Люда замычала сквозь стиснутые зубы — она оступилась с лестницы и упала вниз с высоты второго этажа на бетонный пол капонира. Михаил ей запрещал ходить одной в последнее время. Остерегался всяких неожиданностей. Но тут ничего неожиданного не предвиделось, и парень отпустил жену одну. Люде вдруг захотелось что-то найти на складе, и вот она сорвалась… Неожиданно закружилась голова, и молодая женщина… парень вывалился из радужного окна, торопливо бухнул в дверь носком ботинка, держа на руках закутанную в большой тулуп жену, закричал:
— Помогите! Врача!
Послышались голоса, дверь распахнулась, по лицу мазнуло теплом и ярким светом:
— Что случилось?!
— Она упала… Беременная! На девятом месяце уже!
Средних лет мужчина всмотрелся в парня, отшатнулся назад:
— Ты?!
— Да! Наг тебя побери! Зови врача!
— Сейчас…
Убежал, а Михаил осторожно опустил Люду на кушетку, стоящую в коридоре. Та застонала, вновь закусила и так искусанные в кровь губы. Парень лихорадочно забормотал:
— Потерпи, родная. Мы уже на месте. Сейчас будет врач…
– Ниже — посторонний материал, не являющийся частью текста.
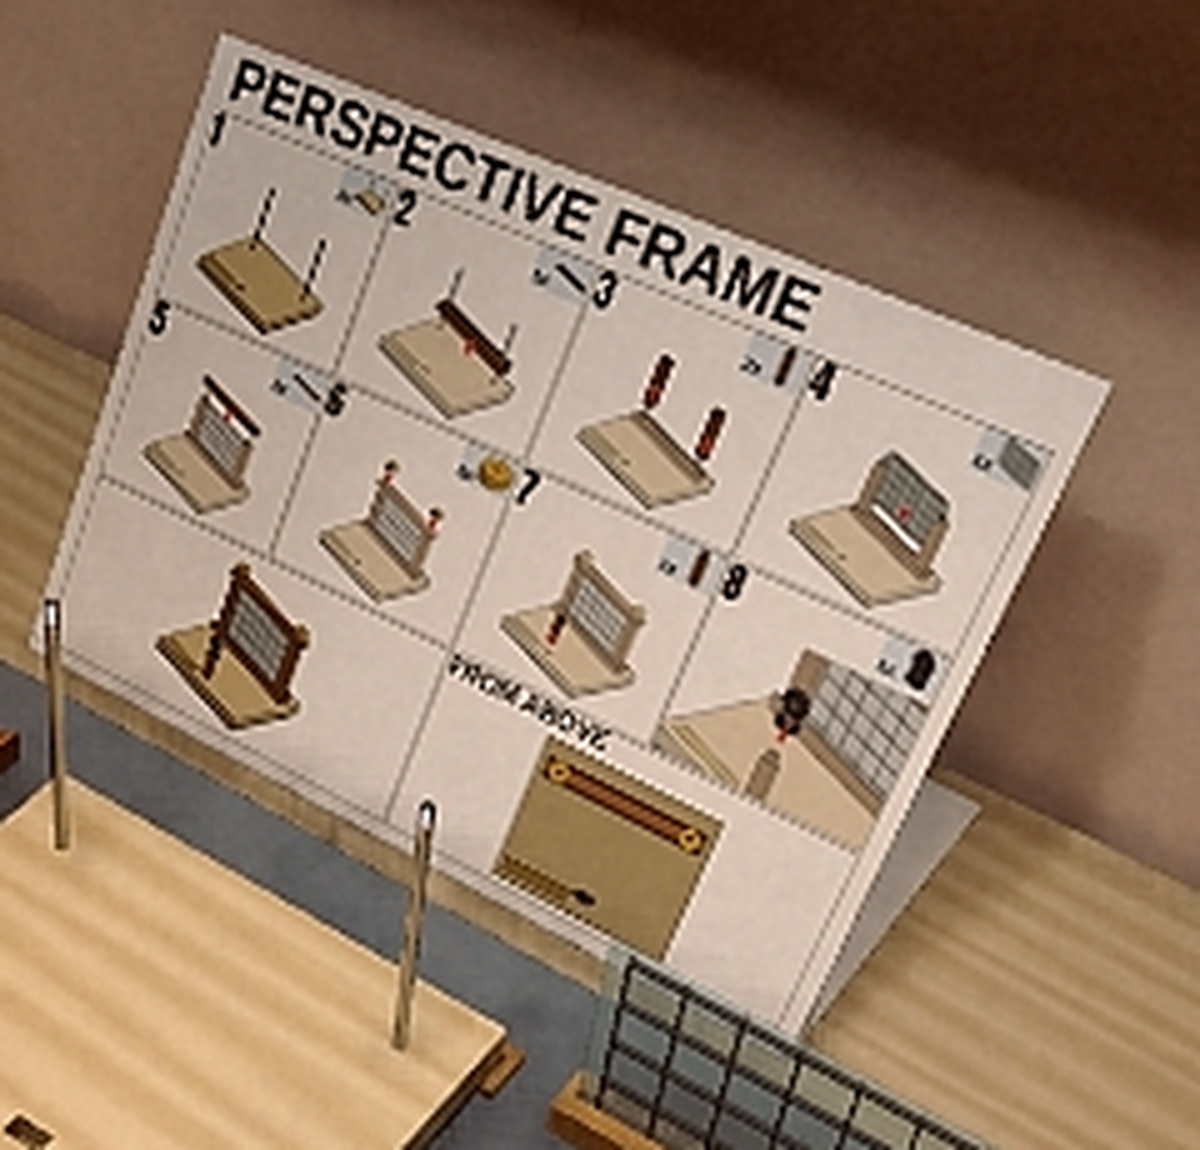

По коридору уже спешили несколько человек в белых, как в старые времена, халатах. Парня бесцеремонно оттолкнули в сторону. Истекающую кровью женщину на «раз-два» затащили на каталку, повезли. Михаил было дёрнулся за ними, но на него бесцеремонно рявкнули, приказывая остаться. Каталка с телом Людмилы исчезла за белыми занавесками. Только тогда парень немного пришёл в себя — осмотрелся: чисто, тепло, совсем как до чумы. Сел на ту же кушетку, на которой до этого лежала супруга, обхватил голову руками… Он чувствовал, как ей больно. Все её страдания. Сидя неподвижно, пытался, по мере сил, облегчить ей боль. Иногда ему это удавалось. Но чаще — нет. Её сердце затухало, но вот второе, крохотное и светлое — разгоралось всё ярче и ярче. Что же там творится, в операционной… И вдруг его резнуло, словно ножом. Михаил вскочил, собираясь броситься туда, за занавески, где шла операция, но в этот момент услышал… Не крик, а писк. Некое кряхтение. И не ушами, а сердцем. Ребёнок?! Он жив! Радость наполнила парня, но тут же он опомнился — сердца Людмилы он больше не чувствовал… А из-за занавески выходила женщина с суровым лицом:
— Вы муж?
Дождавшись, пока островитянин осипшим голосом ответит «да», чуть тряхнула короткими волосами, выбивающимися из-под белой шапочки:
— У вас мальчик. На удивление — крепкий и здоровый карапуз, весом почти четыре восемьсот. С ним всё будет в порядке. А вот с его мамой…
Сглотнула ком в горле:
— Мы не волшебники… Простите… Я вам соболезную…
…— Что думаешь делать?
— Не знаю…
Михаил сидел на той же кушетке, напичканный транквилизаторами, от которых, впрочем, было мало толку. Николай сидел рядом, искренне соболезнуя этому странному, но по-своему доброму парню, не раз вытаскивавшему всех из пропасти смерти.
— У нас есть две кормилицы. Так что пока можешь оставить пацана в больнице. Он ещё слабенький. Всё-таки роды преждевременные, хотя и не слишком. Да и как ты сам его выкормишь, без материнского молока?
— Я понимаю… Так будет лучше всего. Но я его потом заберу.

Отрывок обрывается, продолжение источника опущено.